Method of lines transpose: Energy gradient flows using direct operator inversion for phase field models

TL;DR

This paper introduces an efficient, stable, and high-order numerical method for solving phase field models like the Cahn-Hilliard equations in 1D and 2D, using a novel operator inversion technique that is flexible beyond periodic boundaries.

Contribution

It develops an $ ext{O}(N)$ implicit solver based on the Method of Lines Transpose, incorporating a novel factorization for high-order derivatives and extending to various time-stepping schemes for improved accuracy.

Findings

The method is gradient stable in the $H^{-1}$ norm.

It achieves high-order temporal accuracy with various implicit schemes.

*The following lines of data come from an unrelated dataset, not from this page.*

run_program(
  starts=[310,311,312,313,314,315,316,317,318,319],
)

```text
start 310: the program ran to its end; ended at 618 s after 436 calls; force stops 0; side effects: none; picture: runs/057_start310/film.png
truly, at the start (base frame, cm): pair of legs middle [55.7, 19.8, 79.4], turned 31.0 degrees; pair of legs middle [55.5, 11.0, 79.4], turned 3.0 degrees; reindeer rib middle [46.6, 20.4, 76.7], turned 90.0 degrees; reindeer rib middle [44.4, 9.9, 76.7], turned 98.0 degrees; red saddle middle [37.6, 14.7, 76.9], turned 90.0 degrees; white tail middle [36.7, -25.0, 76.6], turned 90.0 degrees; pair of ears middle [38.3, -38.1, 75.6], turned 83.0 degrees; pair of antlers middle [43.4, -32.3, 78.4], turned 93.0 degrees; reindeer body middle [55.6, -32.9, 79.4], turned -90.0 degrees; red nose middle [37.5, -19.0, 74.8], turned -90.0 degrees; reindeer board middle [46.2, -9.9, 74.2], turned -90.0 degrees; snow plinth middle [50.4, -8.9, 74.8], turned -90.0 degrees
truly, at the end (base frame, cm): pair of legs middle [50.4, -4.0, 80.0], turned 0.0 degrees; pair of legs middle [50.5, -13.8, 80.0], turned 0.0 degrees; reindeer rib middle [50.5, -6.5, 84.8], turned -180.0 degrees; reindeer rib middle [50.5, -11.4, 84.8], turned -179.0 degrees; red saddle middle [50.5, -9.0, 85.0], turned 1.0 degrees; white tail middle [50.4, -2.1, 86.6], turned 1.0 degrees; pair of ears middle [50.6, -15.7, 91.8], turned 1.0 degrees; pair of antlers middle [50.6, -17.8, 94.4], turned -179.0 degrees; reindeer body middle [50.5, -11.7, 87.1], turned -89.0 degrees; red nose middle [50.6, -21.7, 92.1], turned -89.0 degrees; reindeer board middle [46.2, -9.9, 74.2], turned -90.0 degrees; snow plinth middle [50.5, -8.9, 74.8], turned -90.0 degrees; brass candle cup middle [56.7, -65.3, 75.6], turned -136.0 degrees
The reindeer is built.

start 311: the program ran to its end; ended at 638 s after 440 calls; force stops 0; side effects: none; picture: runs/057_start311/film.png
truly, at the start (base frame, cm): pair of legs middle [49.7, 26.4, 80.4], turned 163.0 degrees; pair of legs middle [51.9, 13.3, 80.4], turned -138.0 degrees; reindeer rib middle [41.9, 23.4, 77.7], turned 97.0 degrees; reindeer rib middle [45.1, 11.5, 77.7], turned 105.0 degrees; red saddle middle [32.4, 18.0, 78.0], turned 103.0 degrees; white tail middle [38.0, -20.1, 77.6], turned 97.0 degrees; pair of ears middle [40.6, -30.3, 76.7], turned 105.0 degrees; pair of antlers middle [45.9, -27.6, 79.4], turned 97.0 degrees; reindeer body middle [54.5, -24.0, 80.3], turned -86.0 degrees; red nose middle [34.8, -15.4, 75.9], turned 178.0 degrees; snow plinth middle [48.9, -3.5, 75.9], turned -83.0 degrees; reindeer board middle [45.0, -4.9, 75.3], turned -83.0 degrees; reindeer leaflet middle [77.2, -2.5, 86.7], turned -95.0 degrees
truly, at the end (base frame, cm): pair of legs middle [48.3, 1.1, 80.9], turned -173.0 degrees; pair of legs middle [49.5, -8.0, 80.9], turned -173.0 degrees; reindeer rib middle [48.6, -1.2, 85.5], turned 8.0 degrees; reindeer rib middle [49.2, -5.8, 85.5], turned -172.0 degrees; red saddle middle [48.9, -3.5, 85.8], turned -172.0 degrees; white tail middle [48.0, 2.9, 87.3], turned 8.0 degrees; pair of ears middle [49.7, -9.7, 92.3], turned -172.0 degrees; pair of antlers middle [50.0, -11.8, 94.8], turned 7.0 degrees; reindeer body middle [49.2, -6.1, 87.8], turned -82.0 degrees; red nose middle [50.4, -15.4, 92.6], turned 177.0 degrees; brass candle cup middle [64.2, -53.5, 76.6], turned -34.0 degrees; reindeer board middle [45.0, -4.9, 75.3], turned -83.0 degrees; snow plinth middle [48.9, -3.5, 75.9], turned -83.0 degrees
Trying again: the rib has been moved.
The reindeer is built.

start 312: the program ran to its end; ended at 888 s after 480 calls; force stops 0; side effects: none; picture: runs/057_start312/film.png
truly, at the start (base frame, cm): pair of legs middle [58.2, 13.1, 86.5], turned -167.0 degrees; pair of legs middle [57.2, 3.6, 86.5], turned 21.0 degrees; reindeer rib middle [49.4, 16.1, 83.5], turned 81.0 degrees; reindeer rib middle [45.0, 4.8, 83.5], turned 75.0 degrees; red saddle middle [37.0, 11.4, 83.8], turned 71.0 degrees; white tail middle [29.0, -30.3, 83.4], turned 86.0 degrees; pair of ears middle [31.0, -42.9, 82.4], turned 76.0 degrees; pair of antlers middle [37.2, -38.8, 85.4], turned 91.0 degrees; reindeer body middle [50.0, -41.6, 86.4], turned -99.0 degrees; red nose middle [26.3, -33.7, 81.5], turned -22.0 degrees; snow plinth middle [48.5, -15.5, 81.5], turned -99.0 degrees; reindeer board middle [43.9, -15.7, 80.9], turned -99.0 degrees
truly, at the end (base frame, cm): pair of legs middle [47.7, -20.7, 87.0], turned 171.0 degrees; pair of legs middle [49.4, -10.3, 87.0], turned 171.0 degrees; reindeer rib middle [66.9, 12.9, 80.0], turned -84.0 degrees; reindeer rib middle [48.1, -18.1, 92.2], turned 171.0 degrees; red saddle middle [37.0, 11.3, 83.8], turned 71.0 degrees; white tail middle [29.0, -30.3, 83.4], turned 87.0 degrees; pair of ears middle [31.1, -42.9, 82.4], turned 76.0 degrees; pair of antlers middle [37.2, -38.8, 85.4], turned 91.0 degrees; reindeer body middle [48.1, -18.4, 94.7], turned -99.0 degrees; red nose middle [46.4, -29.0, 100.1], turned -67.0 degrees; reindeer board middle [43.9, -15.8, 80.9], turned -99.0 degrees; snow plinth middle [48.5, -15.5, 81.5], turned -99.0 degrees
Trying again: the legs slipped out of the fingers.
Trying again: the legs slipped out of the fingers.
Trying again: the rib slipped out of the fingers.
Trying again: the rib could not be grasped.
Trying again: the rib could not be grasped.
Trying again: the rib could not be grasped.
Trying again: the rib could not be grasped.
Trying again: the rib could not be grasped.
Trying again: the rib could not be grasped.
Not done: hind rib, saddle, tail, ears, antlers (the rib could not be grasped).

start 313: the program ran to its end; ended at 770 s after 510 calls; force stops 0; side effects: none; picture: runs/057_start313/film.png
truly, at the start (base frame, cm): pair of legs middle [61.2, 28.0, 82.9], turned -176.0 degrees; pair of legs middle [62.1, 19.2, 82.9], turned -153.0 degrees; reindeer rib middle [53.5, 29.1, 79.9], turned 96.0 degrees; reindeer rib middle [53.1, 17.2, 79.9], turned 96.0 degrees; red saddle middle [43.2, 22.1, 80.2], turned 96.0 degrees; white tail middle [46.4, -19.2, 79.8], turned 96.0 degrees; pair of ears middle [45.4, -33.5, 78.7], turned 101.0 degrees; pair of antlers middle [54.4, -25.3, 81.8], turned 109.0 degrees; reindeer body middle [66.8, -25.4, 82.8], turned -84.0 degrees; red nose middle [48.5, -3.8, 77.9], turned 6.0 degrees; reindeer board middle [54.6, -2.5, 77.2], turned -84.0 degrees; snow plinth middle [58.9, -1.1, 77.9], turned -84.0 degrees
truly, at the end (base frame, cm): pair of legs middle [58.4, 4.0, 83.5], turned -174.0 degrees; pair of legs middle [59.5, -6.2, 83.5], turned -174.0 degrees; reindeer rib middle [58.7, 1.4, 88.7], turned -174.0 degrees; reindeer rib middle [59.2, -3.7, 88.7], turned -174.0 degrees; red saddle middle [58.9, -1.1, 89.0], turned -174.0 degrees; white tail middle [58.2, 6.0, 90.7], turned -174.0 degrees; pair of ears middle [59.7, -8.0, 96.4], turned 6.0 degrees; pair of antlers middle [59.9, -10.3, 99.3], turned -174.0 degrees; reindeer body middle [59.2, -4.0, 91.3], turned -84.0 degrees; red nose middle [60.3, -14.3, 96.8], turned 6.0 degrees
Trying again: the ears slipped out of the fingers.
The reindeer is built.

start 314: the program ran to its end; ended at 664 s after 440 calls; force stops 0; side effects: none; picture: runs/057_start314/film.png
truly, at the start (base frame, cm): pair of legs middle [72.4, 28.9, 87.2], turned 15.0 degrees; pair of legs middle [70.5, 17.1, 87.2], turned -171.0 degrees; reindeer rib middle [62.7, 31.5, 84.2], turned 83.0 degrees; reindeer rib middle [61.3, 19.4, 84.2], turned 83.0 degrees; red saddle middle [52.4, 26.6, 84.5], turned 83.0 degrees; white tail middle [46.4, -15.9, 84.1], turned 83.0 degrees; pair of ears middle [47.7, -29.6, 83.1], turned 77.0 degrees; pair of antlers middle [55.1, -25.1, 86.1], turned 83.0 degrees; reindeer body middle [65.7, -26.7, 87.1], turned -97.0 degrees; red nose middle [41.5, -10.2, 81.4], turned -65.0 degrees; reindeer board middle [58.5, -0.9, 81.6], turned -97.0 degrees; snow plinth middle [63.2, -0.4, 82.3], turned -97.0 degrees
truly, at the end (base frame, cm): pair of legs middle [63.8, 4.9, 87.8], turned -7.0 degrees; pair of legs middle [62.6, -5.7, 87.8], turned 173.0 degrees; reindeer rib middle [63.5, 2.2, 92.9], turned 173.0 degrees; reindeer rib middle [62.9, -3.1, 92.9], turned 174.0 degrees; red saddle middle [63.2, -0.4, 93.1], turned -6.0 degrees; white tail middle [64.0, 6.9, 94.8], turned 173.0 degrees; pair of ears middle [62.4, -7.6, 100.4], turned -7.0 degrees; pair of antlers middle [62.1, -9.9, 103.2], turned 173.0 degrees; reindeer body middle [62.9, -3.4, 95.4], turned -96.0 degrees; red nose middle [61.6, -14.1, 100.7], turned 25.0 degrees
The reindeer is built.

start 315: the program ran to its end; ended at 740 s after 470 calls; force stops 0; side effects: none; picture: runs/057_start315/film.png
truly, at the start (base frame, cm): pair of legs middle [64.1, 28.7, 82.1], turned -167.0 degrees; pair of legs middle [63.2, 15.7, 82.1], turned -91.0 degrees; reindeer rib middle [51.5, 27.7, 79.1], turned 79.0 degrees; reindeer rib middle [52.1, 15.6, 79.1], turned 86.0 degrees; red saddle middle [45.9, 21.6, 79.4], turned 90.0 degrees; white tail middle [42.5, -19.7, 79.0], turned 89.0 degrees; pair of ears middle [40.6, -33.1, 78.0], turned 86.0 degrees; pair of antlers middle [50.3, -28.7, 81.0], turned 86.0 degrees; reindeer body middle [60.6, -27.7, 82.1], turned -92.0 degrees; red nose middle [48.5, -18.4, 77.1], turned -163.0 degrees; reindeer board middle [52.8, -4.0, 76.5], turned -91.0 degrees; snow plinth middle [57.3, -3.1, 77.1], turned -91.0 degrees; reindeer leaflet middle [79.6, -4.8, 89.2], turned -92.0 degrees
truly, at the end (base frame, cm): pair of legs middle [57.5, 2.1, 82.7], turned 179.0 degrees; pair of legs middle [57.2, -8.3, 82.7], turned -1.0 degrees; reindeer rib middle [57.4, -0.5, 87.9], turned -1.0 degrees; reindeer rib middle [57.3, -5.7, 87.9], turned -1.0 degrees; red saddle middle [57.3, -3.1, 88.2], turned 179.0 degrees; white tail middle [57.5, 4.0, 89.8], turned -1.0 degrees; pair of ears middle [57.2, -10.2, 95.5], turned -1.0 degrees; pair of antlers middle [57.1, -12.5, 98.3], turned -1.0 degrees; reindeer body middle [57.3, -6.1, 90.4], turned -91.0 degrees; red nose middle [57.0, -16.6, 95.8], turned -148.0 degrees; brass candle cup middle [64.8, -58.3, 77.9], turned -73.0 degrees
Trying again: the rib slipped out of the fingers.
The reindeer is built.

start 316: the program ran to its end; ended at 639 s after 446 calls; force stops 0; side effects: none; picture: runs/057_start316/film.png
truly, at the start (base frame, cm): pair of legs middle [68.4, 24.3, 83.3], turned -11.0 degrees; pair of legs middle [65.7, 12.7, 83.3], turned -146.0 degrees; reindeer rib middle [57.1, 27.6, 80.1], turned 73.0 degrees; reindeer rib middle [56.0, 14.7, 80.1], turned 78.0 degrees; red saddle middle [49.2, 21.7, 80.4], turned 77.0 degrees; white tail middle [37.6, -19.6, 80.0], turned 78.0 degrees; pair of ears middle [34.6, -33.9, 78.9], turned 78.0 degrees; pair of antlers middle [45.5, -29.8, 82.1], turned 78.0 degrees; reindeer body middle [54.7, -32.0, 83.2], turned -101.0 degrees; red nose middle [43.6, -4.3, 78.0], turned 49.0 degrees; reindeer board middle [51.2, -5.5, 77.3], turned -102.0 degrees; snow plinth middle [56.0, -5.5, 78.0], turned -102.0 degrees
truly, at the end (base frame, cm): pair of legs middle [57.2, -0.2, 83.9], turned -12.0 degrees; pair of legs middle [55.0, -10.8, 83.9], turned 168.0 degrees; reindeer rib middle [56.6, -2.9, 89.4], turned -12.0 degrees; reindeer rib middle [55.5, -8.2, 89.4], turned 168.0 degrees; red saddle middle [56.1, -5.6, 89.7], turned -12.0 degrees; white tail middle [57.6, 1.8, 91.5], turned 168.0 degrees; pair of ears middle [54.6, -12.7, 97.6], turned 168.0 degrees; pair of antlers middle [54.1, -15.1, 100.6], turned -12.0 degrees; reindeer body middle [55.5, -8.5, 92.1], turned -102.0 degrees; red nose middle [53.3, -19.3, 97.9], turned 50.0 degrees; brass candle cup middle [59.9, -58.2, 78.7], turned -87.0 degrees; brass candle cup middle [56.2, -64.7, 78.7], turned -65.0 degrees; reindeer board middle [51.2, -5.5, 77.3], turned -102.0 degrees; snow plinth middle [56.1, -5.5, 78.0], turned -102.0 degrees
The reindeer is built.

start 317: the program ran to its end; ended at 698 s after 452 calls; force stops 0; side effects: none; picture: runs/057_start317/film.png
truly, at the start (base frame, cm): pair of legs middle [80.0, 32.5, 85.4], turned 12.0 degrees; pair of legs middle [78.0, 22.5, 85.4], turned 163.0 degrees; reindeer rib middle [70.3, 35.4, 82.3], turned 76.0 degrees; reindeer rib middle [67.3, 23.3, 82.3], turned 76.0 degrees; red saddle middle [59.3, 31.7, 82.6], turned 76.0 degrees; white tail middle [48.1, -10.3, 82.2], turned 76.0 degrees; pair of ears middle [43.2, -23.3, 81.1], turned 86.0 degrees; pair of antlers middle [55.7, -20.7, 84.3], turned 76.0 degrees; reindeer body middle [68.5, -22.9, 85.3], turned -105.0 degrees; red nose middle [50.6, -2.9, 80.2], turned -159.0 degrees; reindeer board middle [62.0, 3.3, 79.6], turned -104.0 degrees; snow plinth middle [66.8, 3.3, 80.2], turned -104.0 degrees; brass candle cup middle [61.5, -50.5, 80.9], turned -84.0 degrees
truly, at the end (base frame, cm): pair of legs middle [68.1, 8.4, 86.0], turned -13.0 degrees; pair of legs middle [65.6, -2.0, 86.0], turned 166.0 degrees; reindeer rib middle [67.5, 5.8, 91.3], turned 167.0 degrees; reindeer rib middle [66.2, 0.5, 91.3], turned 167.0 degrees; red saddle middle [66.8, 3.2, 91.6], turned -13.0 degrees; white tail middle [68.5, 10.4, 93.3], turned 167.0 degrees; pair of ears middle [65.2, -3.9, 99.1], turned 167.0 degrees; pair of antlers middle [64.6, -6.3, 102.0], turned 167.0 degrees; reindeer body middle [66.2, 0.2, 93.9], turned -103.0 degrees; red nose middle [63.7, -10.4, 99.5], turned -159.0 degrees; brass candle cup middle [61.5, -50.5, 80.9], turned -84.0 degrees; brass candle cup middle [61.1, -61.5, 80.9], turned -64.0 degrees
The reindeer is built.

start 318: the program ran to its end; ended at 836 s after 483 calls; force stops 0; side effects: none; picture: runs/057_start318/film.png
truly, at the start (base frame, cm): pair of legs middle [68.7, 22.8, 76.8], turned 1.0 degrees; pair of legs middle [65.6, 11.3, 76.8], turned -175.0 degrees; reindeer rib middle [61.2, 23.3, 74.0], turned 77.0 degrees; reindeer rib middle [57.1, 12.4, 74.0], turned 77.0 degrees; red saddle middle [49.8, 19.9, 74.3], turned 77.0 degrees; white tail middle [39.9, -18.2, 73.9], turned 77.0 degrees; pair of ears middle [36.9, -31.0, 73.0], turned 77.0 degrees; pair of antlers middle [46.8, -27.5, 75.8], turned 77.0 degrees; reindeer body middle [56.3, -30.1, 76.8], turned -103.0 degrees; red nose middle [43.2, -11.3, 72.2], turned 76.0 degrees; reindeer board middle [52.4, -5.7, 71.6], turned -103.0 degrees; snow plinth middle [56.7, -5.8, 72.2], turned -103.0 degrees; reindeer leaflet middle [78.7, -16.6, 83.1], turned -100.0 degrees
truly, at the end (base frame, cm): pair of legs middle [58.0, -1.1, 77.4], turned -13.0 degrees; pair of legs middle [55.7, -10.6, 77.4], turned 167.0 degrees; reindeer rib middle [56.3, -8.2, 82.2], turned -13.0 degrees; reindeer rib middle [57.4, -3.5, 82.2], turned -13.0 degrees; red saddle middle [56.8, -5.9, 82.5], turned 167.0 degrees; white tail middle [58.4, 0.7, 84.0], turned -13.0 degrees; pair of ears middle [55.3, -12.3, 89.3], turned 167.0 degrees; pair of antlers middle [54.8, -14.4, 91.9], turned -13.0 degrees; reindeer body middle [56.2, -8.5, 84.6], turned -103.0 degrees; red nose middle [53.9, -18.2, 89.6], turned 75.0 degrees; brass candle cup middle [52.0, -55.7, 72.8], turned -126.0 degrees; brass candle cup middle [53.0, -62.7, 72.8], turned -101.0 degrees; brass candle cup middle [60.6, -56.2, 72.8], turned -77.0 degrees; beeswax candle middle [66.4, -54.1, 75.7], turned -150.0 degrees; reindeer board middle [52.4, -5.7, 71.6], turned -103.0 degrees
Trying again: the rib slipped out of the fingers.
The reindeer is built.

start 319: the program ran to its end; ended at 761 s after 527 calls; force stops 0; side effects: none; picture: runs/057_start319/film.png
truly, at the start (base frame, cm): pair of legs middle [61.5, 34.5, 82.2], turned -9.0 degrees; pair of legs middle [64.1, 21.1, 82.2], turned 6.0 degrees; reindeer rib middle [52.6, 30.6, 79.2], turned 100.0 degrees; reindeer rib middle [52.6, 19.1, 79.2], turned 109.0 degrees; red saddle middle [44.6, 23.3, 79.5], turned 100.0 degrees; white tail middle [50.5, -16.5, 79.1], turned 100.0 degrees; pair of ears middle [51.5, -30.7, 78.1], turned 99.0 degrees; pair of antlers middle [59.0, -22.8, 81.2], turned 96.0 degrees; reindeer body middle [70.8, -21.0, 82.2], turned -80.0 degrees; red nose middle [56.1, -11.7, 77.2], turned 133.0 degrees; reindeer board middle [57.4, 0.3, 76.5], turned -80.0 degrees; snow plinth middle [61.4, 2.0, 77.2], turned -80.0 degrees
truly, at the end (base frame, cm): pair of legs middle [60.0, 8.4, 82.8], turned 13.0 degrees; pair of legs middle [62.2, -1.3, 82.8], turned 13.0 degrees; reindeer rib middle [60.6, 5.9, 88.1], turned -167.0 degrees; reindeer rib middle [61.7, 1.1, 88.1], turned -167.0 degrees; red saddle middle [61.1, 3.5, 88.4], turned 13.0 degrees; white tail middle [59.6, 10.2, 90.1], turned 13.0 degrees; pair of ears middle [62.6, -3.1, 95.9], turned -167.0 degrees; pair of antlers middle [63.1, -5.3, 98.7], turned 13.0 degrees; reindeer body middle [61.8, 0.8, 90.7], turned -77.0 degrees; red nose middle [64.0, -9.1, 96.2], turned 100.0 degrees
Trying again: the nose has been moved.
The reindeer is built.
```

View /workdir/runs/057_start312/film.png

Numerical results confirm efficiency and stability in 1D and 2D simulations.

Abstract

In this work, we develop an $\mathcal{O}(N)$ implicit real space method in 1D and 2D for the Cahn Hilliard (CH) and vector Cahn Hilliard (VCH) equations, based on the Method Of Lines Transpose (MOL$^\text{T}$) formulation. This formulation results in a semi-discrete time stepping algorithm, which we prove is gradient stable in the $H^{-1}$ norm. The spatial discretization follows from dimensional splitting, and an $\mathcal{O}(N)$ matrix-free solver, which applies fast convolution to the modified Helmholtz equation. We propose a novel factorization technique, in which fourth order spatial derivatives are incorporated into the solver. The splitting error is included in the nonlinear fixed point iteration, resulting in a high order, logically Cartesian (line-by-line) update. Our method is fast, but not restricted to periodic boundaries like the fast Fourier transform (FFT). The basic solver is implemented using the Backward Euler formulation, and we extend this to both backward difference (BDF) stencils, implicit Runge Kutta (SDIRK) and spectral deferred correction (SDC) frameworks to achieve high orders of temporal accuracy. We demonstrate with numerical results that the CH, and VCH equations maintain gradient stability in one and two spatial dimensions. We also explore time-adaptivity, so that meta-stable states and ripening events can be simulated both quickly and efficiently.